I went to a screening on Monday — an evening of humorous insights.
I was filled with reflections, yet they surged faster than I could put them into words.
At the end, we were invited to talk to the artist,
but the event was for networking, not exactly for what had just opened up inside.
So I walked away with a feeling too big for conversation.
On my way home, I kept talking into the night — with a squeaky voice and big gestures.
The tears came after I took a shower.
I sensed the old solitude with an image:
a full moon behind the clouds on a windy night.
But this time, I experienced it differently.
I used to feel as if the moon was witnessing me — my aloneness, my difference.
Now I see myself witnessing the scene unfold —
in the space between what’s alive inside and what the world can hold.

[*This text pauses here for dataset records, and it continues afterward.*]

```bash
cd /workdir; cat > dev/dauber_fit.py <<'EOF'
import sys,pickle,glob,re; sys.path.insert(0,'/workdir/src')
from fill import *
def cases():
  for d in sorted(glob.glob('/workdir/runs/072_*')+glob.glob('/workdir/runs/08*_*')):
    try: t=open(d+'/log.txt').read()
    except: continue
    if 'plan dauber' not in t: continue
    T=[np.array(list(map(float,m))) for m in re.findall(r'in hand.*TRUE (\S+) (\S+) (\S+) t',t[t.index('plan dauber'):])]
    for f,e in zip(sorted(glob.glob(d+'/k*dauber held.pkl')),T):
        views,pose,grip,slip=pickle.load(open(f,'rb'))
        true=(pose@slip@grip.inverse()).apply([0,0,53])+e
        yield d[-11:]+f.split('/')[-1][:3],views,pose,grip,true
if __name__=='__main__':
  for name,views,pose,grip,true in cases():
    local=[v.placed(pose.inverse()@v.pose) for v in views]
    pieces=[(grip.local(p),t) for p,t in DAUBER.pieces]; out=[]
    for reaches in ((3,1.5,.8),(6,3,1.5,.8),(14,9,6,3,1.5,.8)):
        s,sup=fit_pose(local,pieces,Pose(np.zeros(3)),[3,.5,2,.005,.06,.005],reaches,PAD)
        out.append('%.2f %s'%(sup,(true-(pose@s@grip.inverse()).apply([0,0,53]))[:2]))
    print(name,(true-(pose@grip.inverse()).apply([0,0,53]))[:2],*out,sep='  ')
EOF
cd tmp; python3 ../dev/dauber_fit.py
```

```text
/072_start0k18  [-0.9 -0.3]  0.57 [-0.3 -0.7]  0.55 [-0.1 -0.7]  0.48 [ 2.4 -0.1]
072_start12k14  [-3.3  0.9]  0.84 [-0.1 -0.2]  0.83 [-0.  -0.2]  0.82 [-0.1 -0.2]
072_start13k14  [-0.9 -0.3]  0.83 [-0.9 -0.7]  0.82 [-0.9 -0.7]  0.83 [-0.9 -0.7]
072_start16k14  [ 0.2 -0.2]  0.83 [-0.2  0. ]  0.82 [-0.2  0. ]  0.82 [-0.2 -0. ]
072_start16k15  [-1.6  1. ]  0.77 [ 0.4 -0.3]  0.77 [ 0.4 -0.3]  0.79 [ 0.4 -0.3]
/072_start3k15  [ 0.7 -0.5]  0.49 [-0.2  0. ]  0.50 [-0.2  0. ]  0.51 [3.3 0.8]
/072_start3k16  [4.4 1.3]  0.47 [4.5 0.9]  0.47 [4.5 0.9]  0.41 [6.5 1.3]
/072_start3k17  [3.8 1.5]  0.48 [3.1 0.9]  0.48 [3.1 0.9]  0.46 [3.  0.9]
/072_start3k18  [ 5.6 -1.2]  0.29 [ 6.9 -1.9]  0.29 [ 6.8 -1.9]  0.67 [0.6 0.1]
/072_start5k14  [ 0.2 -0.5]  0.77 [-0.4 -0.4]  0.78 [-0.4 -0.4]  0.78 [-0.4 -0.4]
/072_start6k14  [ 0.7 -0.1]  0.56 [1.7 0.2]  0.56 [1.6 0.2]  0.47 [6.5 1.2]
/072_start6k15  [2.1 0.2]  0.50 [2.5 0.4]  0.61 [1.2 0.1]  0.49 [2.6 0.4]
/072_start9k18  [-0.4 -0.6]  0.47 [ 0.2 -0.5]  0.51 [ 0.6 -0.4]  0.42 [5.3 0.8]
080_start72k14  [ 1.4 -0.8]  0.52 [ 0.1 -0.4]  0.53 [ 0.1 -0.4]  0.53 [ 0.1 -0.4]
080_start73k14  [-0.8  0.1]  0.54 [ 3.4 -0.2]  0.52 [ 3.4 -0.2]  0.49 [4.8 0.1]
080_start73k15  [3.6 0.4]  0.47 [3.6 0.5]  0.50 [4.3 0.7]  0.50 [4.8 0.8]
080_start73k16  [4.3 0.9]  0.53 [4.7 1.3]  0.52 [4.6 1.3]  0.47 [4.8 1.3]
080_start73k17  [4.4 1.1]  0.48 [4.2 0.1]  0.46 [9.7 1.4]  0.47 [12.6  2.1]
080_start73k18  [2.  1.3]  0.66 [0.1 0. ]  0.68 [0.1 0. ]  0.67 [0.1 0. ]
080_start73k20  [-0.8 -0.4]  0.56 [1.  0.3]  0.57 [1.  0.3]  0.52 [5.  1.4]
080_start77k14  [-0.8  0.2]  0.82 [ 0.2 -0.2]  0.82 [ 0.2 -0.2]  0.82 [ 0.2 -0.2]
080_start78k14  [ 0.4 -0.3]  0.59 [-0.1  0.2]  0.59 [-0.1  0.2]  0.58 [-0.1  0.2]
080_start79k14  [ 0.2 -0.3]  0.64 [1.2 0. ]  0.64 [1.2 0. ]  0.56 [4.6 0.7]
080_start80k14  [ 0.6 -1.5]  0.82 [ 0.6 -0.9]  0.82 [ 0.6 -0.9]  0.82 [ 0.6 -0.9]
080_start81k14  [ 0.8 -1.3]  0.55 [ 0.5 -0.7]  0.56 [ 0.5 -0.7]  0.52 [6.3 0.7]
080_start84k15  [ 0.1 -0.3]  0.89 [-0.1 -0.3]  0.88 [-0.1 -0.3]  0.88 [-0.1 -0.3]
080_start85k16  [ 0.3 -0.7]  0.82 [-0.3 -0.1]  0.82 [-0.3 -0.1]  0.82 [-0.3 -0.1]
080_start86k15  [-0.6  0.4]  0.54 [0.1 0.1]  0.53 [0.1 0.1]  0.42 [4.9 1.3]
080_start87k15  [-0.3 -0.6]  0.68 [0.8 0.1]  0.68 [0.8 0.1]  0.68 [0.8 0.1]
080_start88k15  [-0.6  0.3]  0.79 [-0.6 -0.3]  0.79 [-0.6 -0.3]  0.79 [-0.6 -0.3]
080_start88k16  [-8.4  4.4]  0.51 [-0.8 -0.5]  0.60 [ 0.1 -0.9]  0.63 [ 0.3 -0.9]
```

That night, I kept looking at the ceiling before I fell asleep —
watching the imaginary moon,
the scene quietly staying with me until I turned off the light.
Hope you enjoy your moon too.
Truly
Nov 7, 2025
p.s. The screening featured the work of Li Yi-Fan.
Don’t miss it if you ever get the chance to see his work!
p.p.s. On my way home, I left this little voice note to myself —
a small piece from that walk:
“I’m telling you: you gotta leave a record on your own, keep it to yourself (instead of sending the voice message to someone else). No, no, no, no, no… You’ll scare the puppy (my husband’s nickname lol). He won’t like it. He won’t listen. He won’t listen. Right? He won’t listen. He won’t listen. Right? Yes? And if you keep it to yourself. Happy. Enjoy. (Crossing the street) Am I blocking the bike? Am I blocking the bike? Oh, OK… It’s OK, let’s keep talking and stop recording. I’ll stop recording cause it’s inconvenient. It’s inconvenient to keep recording. Stop recording. I’ll stop recording. Let’s keep talking.”